THE targeted subsidy mechanism, which prevents the leakage of resources, will improve the country’s financial position, Economy Minister Rafizi Ramli said yesterday.
According to Rafizi, the government meant well by providing subsidies but the spending has swelled amid rising crude oil prices, global supply chain disruptions, the Covid-19 pandemic and the ongoing Russia-Ukraine war.
“What started as small subsidies, if we are not careful, would easily account for 30-40% of our operating budget every year.
“Unless we do something about it, our financial position will become weaker and weaker, and that will take away the country’s ability to allocate resources especially on investments or development expenditure that can redirect and refocus this economy towards those sectors that we have targeted,” he said in Kuala Lumpur yesterday.

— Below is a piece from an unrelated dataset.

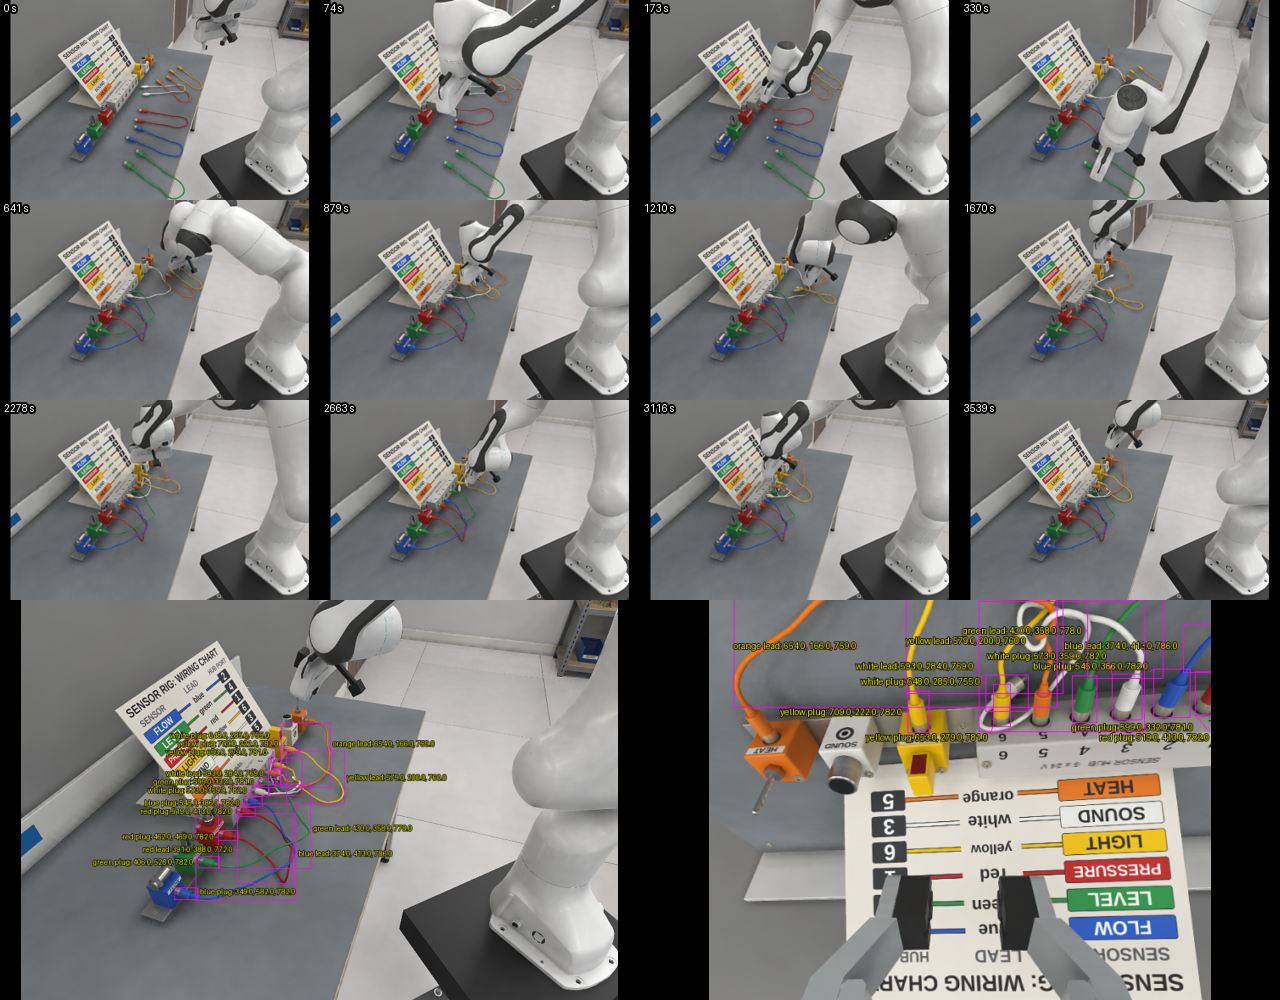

Rafizi added that the government has to manage the public’s expectations about prices, while not getting addicted too much to keeping prices artificially low.
Besides financial consolidation, Rafizi said, another challenge for the country is to broaden its revenue base.
“Broadening the base is no longer just an option. It is something that we have to put in place very quickly, especially with the next two to three years expected to be very challenging globally,” he said.
The third challenge, Rafizi said, is restructuring the economy, which means moving from a low wage-based, manufacturing-driven economy to one that is service-based with high tech and value content.
He said that in attracting investors to relocate to or expand in Malaysia, it is no longer just about incentives or tax policies.
“It is more about our ability to provide the right skilled workforce, because we are no longer a low-value, low-wage manufacturing base. We have to move one or two tiers higher than our peers.
“We have to restructure the economy in terms of digitisation. We can unlock 1% or 2% GDP growth if we close our digitisation gap in the economy and government services, which hopefully will lead to higher efficiency and more savings,” he added. – Bernama, January 28, 2023.